2012 Martirano Composition Award announced

Mon - March 12, 2012, 12:00 am

 

2012 Martirano Composition Award announced

Salvatore MartiranoSalvatore Martirano

The
Salvatore Martirano Memorial Composition Award is an international
composers' competition held annually in memory of Mr. Martirano who was a
faculty member at the University of Illinois from 1963 to 1995. Since its
inception in 1996, the competition has attracted over 2,000 entries from
over 30 countries. The first place prize consists of $1000.00 and a
performance of the winning composition by the University of Illinois New
Music Ensemble at the Krannert Center for the Performing Arts. Zack
Browning who is an Associate Professor of Music at the University of
Illinois directs the competition.

Postmark deadline: March 12, 2012

See details at: http://camil.music.illinois.edu/CompTheory/Awards/Martirano.html

Salvatore Giovanni Martirano, internationally acclaimed
American composer and Professor Emeritus at the University of Illinois
was born on January 12th, 1927, in Yonkers, NY, a son of Alexander and
Mary Mazzullo Martirano. He died at the age of 68 on Friday, November
17th, 1995.

Professor Martirano studied composition with Herbert Elwell at
Oberlin College (1947-51), Bernard Rodgers at The Eastman School of Music
(1952), and with Luigi Dallapiccola at the Cherubini Conservatory in
Florence, Italy (1952-4).
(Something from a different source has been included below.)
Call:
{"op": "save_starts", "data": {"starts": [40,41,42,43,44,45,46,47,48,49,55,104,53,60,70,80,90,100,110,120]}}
From 1956 to 1959 he was in Rome as a Fellow of
the American Academy, and in 1960 he received a Guggenheim Fellowship and
an award from the American Academy of Arts and Letters. At this time he
had works commissioned by the Koussevitzky and Fromm Foundations. He was
professor of composition at the University of Illinois from 1963 till his
retirement in 1995. During the Illinois years he also accepted
residencies at The Sydney Conservatorium of Music in Sydney in 1979,
IRCAM in Paris in 1982, and The California Institute of the Arts in
1993.

His
compositions have been performed by the New York Philharmonic, Chicago
Symphony, Los Angeles Philharmonic, Vienna Philharmonic Orchestra, and
the Cleveland Orchestra, and by radio orchestras and choral ensembles
throughout the United States, Europe and Asia. His chamber and solo works
have been performed world-wide.

Professor Martirano spent much of the 1970's developing the Sal
Mar Construction, an electronic composing/performing system that Science
Digest called "the world's first composing machine." He toured the world
with his creation and with its successor, the yahaSalmaMac.